I came to the UK in September 1989 for a two-week holiday. Having read a lot about England as a youngster, and worked with consultants in India who had worked in the UK on international clinical fellowships, I had a certain curiosity about the country.

The day after landing, I sat the PLAB (Professional and Linguistic Assessments Board) exam. A week later, I had passed. To my wife’s utter shock and surprise, I declared that I was going to find a job in the UK, take my fellowship, and return to India after the allowed period of four years.

Working hard in my SHO and registrar posts, I got my fellowship. Five years later, I was sitting in a consultant urologist’s office in Surrey for a pre-shortlisting visit after applying for a teaching hospital rotation. He shook his head gravely, almost apologetically, saying, ’Nitin, this post is for UK trainees only, so there is no point in applying. Better if you look for a visiting registrar’s post’.
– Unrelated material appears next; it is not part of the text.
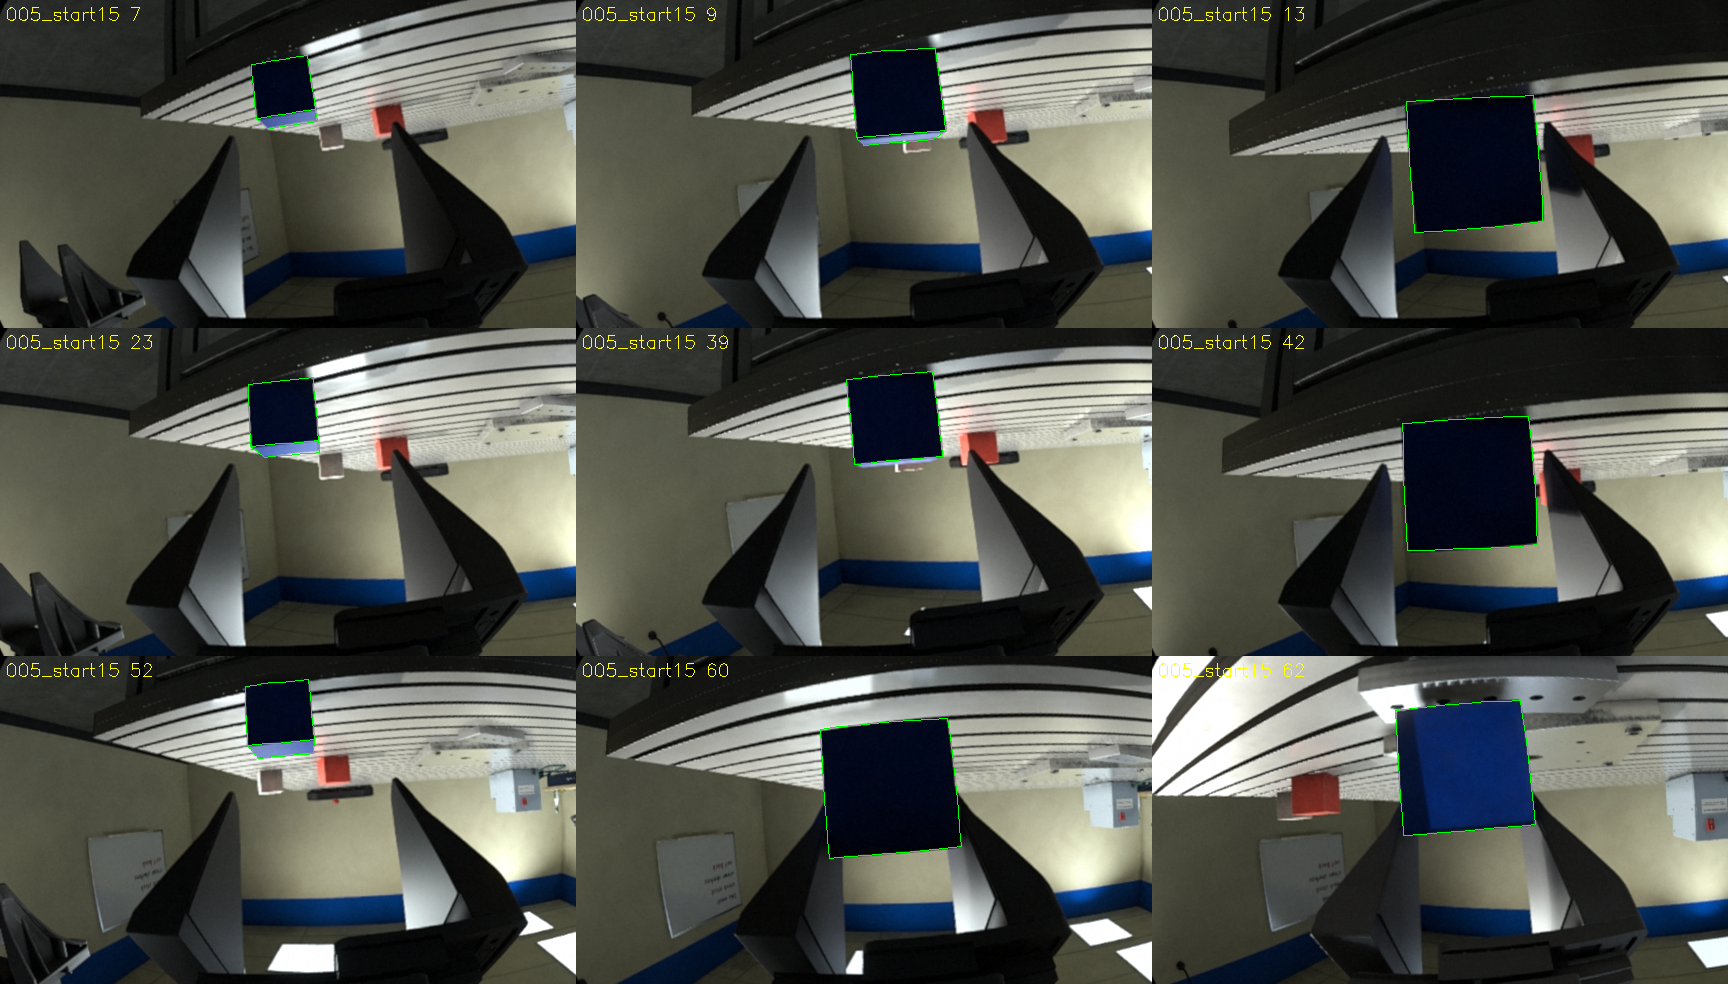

A really nice guy, as I soon discovered, he appointed me a month later as urology registrar on the rotation. A frantic phone call from medical staffing at the teaching hospital the day before had led me to attend the interview. Across the interview table, as we both shook hands, we grinned. Destiny! There was no looking back! After going through the urology training in the Kent Surrey and Sussex Deanery, I was appointed consultant urologist in Canterbury in December 2000.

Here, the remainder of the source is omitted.